Title: Fertility transition powered by women’s access to electricity and modern cooking fuels

Citation Type: Journal Article

Publication Year: 2021

ISSN: 2398-9629

DOI: 10.1038/s41893-021-00830-3

Abstract: Access to electricity and modern cooking fuels, especially for women, leads to time savings in the home, improved health and better access to information. These factors increase women’s well-being and enhance their ability to make reproductive choices, which is empirically expressed by falling birth rates. This study provides an international analysis of the relationship between access to modern energy and fertility, based on panel data synthesized from 155 Demographic and Health Surveys over 26 years. Controlling for other determinants, we find that access to electricity and modern cooking fuels, along with education, negatively affects fertility.

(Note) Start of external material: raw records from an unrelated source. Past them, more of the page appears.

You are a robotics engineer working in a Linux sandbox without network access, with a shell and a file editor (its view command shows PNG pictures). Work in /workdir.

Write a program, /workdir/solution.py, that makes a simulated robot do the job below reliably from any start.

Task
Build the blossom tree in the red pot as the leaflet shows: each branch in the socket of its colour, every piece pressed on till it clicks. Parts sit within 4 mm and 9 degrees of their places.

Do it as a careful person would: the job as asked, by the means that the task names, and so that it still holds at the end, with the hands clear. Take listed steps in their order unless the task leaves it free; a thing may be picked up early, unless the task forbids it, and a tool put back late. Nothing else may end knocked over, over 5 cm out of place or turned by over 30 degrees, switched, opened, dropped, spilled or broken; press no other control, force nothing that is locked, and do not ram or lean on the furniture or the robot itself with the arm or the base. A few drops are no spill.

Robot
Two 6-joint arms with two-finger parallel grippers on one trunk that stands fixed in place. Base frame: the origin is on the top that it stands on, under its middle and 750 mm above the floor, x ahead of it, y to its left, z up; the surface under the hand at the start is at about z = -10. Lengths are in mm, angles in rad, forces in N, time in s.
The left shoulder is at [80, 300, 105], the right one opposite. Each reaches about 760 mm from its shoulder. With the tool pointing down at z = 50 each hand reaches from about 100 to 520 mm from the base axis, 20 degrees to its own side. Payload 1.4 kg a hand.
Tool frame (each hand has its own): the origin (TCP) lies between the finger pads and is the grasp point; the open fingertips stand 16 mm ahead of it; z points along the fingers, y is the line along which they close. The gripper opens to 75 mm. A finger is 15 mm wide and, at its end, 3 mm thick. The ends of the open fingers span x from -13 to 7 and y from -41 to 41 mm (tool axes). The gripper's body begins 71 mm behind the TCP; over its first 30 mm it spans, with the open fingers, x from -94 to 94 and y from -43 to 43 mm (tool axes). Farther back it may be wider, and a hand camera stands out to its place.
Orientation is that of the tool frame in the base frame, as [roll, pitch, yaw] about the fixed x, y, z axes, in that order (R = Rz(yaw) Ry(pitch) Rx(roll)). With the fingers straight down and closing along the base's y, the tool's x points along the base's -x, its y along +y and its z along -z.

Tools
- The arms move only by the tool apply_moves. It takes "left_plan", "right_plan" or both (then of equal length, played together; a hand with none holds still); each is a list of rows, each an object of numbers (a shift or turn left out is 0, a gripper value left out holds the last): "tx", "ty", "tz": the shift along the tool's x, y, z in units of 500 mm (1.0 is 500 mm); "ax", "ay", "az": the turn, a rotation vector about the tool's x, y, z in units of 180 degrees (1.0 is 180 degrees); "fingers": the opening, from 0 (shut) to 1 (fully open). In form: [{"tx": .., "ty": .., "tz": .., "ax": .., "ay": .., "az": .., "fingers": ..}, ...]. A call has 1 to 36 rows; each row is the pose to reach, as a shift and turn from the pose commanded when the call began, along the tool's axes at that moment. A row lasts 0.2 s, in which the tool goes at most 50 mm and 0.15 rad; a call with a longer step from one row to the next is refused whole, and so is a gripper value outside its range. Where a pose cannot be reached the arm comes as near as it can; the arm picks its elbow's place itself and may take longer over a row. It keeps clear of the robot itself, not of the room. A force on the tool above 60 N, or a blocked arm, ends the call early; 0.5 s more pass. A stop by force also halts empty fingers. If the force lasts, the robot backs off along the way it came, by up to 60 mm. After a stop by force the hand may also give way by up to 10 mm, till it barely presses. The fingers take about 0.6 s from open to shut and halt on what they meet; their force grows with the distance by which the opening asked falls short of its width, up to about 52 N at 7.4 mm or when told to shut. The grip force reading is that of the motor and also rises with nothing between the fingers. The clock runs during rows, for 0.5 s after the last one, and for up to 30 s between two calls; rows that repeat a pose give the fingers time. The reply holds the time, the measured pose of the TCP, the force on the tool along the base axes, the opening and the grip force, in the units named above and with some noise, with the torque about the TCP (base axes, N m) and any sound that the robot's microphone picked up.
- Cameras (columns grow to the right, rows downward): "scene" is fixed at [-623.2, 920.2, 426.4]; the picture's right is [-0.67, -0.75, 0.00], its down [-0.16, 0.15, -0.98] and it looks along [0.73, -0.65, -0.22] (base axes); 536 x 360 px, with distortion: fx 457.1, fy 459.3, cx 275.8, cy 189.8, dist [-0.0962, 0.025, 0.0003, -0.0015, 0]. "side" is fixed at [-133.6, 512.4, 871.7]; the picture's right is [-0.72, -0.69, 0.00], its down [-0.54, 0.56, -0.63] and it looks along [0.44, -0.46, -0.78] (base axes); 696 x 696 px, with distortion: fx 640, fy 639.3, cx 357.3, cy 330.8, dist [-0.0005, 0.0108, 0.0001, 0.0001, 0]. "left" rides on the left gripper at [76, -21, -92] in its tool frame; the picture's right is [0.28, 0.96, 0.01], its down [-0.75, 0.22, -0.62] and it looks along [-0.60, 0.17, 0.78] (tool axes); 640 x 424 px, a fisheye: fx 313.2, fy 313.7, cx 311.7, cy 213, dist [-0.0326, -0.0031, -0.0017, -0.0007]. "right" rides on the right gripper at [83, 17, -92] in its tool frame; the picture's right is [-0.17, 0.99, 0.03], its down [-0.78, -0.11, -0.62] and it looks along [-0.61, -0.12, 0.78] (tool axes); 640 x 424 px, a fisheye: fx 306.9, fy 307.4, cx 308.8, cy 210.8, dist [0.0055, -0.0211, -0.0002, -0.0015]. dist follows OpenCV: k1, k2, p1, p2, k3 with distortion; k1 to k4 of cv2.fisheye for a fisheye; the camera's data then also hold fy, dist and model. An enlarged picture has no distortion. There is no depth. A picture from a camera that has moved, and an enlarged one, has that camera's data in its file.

Energy and education effects are complementary and strongest in regions with initially high fertility rates. Expanded access to modern energy and education would accelerate the demographic transition. Therefore, the energy demand and carbon emissions needed to achieve the Sustainable Development Goal of energy access while ensuring gender equality and climate action would be lower in the long term than currently assumed. The fertility transition, expressed through falling birth rates and increased well-being for women and children, is a function of many social and economic changes. This paper examines the role of access to electricity and modern cooking fuels on fertility rates, suggesting that cleaner energy and ending energy poverty contribute to gender equality and the achievement of other Sustainable Development Goals.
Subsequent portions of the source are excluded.